Beautiful San Diego, beautiful beaches, exhilarating sunshine and beautiful people. In fact, the quest for youthfulness and beauty has continued to ascend the ladder of priority in Southern California. A twenty-two year old opts for a breast augmentation rather than making a down payment on a car. A sixty-seven year old saves her social security checks for a facelift. A forty-eight year old male from La Jolla opts to have liposuction in preparation for his thirtieth high school reunion.
With over one hundred plastic surgeons in San Diego and almost as many dentists and doctors who call themselves “cosmetic surgeons”, where do you turn for plastic surgery? How do you decide whether your dentist is qualified to do a blepharoplasty, or your dermatologist is competent to do your facelift or liposuction, or the ENT (ear, nose & throat) is qualified to do a breast augmentation?

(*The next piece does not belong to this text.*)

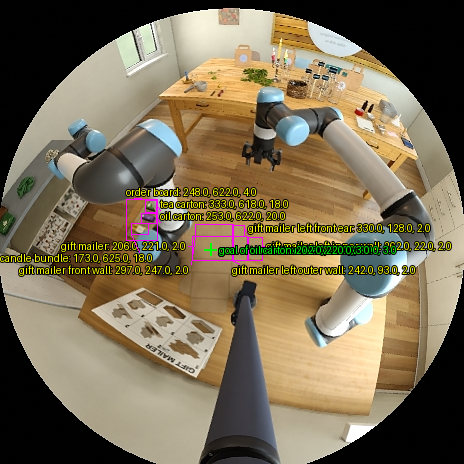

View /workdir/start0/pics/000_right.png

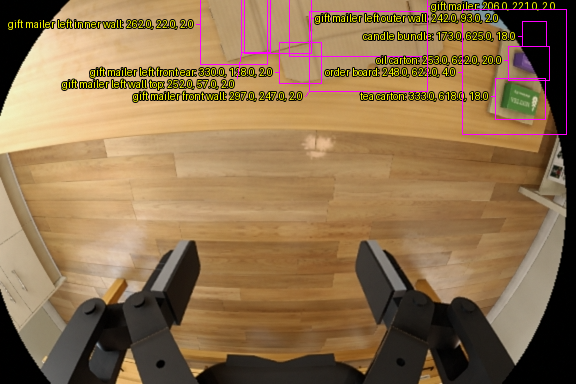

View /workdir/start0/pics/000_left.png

Well, if you’re like most patients seeking plastic surgery, you spend more time shopping for a pair of shoes than your surgeon (An actual statistic). An ill-fitting pair of shoes can be returned to Nordstrom; a procedure gone wrong by choosing an unqualified physician can impact the rest of your life!
A Board certified plastic surgeon spends a minimum of six years of intensive surgical training followed by comprehensive written and oral exams prior to embarking into practice. Some of us pursue additional subspecialized training. For example, my surgical training lasted almost nine years. My mentors were recognized national and international experts in plastic surgery and have dedicated a significant part of their life advancing this art.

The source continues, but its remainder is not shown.